The Hon. Alfred Lyttelton (1857–1913) served as a Member of Parliament from 1895 to 1913, holding office as Colonial Secretary from 1903 to 1905. He was also a talented sportsman, having previously played on the English national cricket and football teams. A keen golfer, in 1901 he commissioned the architect Edwin Lutyens to design a holiday home on a site adjacent to Muirfield golf course on the East Lothian coast. Originally known as High Walls, the house was designed in Lutyens' Arts and Crafts style. Lutyens also laid out the gardens, possibly with the assistance of Gertrude Jekyll.

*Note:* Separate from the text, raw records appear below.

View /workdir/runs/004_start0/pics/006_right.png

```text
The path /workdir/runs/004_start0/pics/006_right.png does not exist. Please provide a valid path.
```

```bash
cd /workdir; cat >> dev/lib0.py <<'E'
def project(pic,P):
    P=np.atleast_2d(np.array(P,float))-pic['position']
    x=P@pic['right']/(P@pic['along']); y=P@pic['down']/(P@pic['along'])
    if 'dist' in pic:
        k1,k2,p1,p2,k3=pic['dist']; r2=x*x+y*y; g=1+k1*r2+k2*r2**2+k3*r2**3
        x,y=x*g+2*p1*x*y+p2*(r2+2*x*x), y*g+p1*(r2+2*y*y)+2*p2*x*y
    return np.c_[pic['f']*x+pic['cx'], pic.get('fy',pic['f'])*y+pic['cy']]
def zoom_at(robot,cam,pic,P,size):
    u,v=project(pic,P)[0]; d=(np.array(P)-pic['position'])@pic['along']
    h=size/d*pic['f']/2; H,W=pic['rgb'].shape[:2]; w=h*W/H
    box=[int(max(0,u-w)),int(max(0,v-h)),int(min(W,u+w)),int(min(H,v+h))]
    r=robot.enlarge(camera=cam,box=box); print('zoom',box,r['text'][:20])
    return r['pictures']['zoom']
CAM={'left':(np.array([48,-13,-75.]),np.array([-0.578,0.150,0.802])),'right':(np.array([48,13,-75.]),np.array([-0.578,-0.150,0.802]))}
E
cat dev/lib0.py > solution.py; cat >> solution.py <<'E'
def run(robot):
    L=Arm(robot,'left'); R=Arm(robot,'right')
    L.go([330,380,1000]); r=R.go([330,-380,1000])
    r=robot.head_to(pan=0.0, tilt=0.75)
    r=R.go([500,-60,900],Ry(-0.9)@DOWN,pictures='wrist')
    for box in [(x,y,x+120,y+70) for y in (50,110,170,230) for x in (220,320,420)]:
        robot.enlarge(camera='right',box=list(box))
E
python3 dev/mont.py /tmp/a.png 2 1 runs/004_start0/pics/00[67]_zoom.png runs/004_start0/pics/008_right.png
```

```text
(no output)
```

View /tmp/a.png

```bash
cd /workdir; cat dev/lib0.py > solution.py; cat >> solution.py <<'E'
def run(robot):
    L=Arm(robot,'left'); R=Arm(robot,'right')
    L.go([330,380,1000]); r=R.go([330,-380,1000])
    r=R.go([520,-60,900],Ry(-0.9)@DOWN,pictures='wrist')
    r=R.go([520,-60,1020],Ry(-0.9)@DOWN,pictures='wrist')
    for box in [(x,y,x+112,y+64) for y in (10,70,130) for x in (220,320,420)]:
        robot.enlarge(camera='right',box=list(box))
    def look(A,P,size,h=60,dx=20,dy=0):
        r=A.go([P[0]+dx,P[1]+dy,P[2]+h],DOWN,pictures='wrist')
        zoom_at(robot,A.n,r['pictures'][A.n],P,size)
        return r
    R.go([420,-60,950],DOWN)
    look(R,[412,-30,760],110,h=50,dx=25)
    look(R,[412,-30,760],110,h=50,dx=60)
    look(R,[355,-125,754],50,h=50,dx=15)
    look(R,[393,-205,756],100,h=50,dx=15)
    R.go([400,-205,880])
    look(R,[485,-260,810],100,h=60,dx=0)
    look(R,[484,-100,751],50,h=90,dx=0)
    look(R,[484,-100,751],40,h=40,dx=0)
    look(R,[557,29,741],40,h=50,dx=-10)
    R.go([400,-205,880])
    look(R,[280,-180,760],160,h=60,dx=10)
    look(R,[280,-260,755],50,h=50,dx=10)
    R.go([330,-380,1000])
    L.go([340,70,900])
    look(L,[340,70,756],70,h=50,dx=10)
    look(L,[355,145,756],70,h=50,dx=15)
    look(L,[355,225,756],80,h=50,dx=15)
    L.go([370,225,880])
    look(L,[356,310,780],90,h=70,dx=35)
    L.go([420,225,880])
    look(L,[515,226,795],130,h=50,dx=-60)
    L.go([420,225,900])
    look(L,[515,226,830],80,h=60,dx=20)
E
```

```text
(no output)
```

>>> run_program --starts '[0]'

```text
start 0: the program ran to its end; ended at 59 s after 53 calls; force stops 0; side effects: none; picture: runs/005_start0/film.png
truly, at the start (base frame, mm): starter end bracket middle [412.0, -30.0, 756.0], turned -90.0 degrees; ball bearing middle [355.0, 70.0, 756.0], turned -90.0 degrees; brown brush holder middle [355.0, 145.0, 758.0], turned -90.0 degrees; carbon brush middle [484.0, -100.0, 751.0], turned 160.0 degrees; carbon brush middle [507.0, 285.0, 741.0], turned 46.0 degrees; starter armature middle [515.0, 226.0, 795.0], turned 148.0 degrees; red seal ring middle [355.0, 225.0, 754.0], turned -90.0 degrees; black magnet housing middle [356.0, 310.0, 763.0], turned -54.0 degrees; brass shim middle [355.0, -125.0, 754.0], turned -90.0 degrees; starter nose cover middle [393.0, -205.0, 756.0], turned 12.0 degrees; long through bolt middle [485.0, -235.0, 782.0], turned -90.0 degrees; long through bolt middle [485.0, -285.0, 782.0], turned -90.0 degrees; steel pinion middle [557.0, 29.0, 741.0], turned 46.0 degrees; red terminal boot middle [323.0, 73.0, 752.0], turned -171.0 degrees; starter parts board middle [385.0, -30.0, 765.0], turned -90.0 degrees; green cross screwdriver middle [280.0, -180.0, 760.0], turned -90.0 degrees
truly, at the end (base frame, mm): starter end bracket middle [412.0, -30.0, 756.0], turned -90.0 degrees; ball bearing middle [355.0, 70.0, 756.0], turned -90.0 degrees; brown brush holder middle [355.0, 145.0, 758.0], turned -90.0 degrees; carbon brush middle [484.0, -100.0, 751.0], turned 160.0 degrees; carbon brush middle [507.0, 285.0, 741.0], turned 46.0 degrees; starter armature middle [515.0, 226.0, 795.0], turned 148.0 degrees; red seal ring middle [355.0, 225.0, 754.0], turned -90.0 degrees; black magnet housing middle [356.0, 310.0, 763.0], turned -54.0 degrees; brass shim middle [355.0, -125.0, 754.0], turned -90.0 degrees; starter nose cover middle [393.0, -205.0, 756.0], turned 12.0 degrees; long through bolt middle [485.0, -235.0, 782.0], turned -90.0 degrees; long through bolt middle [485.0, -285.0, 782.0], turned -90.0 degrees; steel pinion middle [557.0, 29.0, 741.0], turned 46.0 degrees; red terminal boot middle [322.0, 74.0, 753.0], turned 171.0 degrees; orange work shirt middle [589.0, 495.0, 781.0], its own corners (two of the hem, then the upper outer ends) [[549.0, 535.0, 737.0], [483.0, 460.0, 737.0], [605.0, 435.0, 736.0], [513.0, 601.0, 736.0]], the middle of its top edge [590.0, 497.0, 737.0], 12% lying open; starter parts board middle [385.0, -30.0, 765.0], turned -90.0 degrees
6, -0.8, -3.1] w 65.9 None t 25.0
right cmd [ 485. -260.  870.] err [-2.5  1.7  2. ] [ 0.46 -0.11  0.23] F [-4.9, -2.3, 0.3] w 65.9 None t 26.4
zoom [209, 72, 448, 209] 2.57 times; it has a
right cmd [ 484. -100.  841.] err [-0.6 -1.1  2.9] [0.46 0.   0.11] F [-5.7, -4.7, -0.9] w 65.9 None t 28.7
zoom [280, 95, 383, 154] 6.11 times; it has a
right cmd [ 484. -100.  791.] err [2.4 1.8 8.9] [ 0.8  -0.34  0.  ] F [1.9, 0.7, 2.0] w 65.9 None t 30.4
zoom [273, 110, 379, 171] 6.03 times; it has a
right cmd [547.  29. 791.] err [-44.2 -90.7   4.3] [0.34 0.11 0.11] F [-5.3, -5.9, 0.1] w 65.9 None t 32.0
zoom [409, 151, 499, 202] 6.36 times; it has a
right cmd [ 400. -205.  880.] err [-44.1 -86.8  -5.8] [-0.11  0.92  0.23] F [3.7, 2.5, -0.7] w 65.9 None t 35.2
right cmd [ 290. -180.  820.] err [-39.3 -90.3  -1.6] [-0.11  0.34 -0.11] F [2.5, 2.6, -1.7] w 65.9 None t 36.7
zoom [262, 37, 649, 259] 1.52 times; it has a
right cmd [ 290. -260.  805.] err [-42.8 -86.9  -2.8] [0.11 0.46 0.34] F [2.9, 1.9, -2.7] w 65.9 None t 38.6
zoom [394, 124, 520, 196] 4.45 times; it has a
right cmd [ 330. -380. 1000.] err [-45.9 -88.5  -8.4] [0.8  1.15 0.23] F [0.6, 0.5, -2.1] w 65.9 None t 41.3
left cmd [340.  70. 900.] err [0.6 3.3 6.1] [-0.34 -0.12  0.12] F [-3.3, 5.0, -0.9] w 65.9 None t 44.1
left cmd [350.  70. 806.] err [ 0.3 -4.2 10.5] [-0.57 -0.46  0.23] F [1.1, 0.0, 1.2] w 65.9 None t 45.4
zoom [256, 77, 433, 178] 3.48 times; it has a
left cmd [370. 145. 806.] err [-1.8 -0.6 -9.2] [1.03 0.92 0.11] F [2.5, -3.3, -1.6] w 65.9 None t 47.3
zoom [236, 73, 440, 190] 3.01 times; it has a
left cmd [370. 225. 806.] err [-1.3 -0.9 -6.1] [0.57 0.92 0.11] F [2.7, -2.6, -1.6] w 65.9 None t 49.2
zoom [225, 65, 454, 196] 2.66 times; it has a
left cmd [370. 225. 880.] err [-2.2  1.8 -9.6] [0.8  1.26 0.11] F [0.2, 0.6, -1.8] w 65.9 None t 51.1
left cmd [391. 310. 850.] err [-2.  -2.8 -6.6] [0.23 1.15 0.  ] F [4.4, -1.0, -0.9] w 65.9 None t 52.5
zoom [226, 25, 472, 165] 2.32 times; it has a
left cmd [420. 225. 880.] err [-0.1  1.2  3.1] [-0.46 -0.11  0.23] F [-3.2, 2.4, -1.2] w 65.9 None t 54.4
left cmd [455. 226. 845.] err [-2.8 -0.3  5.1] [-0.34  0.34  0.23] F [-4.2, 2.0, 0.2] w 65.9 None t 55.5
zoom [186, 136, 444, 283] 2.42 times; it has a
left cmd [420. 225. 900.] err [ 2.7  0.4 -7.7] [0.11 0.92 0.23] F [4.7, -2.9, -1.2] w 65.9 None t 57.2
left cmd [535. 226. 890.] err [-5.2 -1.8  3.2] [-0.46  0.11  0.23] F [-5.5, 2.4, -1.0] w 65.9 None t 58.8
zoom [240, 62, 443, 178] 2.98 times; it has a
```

In 1905 the house was sold by Lyttelton to Evelyn Forbes, the Scots socialite wife of American railroad magnate William Dodge James. She commissioned Lutyens to add three lodges in 1905, and in 1911 had an extension built by Sir Robert Lorimer. The Jameses entertained Edward VII at the house. It was leased after the First World War, and in 1924 it was purchased by Sir James Horlick, founder of Horlicks Ltd. Horlick developed a plant collection at another of his properties, Achamore House in Argyll, but only visited Greywalls annually.

The house was requisitioned during the Second World War for use as a hospital. Horlick left the property to his daughter Ursula and her husband Colonel John Weaver, and in 1948 they converted the house into a hotel. Several extensions have since been added, and the Weaver family continue to manage the property. The hotel restaurant, Chez Roux, is run by French chef Albert Roux.